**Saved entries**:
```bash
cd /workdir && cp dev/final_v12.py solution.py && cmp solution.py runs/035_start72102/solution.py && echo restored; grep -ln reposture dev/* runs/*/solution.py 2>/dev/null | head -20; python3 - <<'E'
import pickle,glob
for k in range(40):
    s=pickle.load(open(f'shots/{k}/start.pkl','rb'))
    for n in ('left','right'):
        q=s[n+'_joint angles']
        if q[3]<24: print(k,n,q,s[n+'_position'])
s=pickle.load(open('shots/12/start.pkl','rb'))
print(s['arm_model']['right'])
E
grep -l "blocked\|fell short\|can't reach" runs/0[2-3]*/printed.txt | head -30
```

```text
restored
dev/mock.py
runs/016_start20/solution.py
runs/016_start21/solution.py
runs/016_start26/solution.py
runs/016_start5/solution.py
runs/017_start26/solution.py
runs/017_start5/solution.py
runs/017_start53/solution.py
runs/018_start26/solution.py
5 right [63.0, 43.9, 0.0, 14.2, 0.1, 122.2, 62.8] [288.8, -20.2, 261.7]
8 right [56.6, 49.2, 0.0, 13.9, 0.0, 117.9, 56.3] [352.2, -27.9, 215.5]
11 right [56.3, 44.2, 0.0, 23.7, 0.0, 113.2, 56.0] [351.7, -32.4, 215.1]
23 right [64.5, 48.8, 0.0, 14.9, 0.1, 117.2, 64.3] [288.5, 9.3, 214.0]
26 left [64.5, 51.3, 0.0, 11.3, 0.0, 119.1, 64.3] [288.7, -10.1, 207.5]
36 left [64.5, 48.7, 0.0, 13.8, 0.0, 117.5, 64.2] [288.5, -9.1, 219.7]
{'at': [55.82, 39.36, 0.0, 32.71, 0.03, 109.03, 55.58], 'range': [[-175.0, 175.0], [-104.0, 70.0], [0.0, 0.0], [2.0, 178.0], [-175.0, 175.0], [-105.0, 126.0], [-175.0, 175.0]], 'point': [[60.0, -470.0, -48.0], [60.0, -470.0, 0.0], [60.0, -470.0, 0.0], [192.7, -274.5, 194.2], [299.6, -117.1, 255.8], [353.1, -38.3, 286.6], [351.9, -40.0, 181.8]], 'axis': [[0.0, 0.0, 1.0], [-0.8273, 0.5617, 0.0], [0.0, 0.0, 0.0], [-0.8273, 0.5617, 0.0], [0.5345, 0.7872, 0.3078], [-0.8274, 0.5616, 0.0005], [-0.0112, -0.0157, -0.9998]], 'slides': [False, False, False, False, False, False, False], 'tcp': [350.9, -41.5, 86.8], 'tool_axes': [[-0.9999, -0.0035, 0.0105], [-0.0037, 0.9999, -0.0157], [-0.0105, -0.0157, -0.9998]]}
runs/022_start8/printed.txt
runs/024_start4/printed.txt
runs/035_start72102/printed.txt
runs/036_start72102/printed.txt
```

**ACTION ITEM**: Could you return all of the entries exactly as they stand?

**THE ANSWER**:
```bash
cd /workdir && cp dev/final_v12.py solution.py && cmp solution.py runs/035_start72102/solution.py && echo restored; grep -ln reposture dev/* runs/*/solution.py 2>/dev/null | head -20; python3 - <<'E'
import pickle,glob
for k in range(40):
    s=pickle.load(open(f'shots/{k}/start.pkl','rb'))
    for n in ('left','right'):
        q=s[n+'_joint angles']
        if q[3]<24: print(k,n,q,s[n+'_position'])
s=pickle.load(open('shots/12/start.pkl','rb'))
print(s['arm_model']['right'])
E
grep -l "blocked\|fell short\|can't reach" runs/0[2-3]*/printed.txt | head -30
```

```text
restored
dev/mock.py
runs/016_start20/solution.py
runs/016_start21/solution.py
runs/016_start26/solution.py
runs/016_start5/solution.py
runs/017_start26/solution.py
runs/017_start5/solution.py
runs/017_start53/solution.py
runs/018_start26/solution.py
5 right [63.0, 43.9, 0.0, 14.2, 0.1, 122.2, 62.8] [288.8, -20.2, 261.7]
8 right [56.6, 49.2, 0.0, 13.9, 0.0, 117.9, 56.3] [352.2, -27.9, 215.5]
11 right [56.3, 44.2, 0.0, 23.7, 0.0, 113.2, 56.0] [351.7, -32.4, 215.1]
23 right [64.5, 48.8, 0.0, 14.9, 0.1, 117.2, 64.3] [288.5, 9.3, 214.0]
26 left [64.5, 51.3, 0.0, 11.3, 0.0, 119.1, 64.3] [288.7, -10.1, 207.5]
36 left [64.5, 48.7, 0.0, 13.8, 0.0, 117.5, 64.2] [288.5, -9.1, 219.7]
{'at': [55.82, 39.36, 0.0, 32.71, 0.03, 109.03, 55.58], 'range': [[-175.0, 175.0], [-104.0, 70.0], [0.0, 0.0], [2.0, 178.0], [-175.0, 175.0], [-105.0, 126.0], [-175.0, 175.0]], 'point': [[60.0, -470.0, -48.0], [60.0, -470.0, 0.0], [60.0, -470.0, 0.0], [192.7, -274.5, 194.2], [299.6, -117.1, 255.8], [353.1, -38.3, 286.6], [351.9, -40.0, 181.8]], 'axis': [[0.0, 0.0, 1.0], [-0.8273, 0.5617, 0.0], [0.0, 0.0, 0.0], [-0.8273, 0.5617, 0.0], [0.5345, 0.7872, 0.3078], [-0.8274, 0.5616, 0.0005], [-0.0112, -0.0157, -0.9998]], 'slides': [False, False, False, False, False, False, False], 'tcp': [350.9, -41.5, 86.8], 'tool_axes': [[-0.9999, -0.0035, 0.0105], [-0.0037, 0.9999, -0.0157], [-0.0105, -0.0157, -0.9998]]}
runs/022_start8/printed.txt
runs/024_start4/printed.txt
runs/035_start72102/printed.txt
runs/036_start72102/printed.txt
```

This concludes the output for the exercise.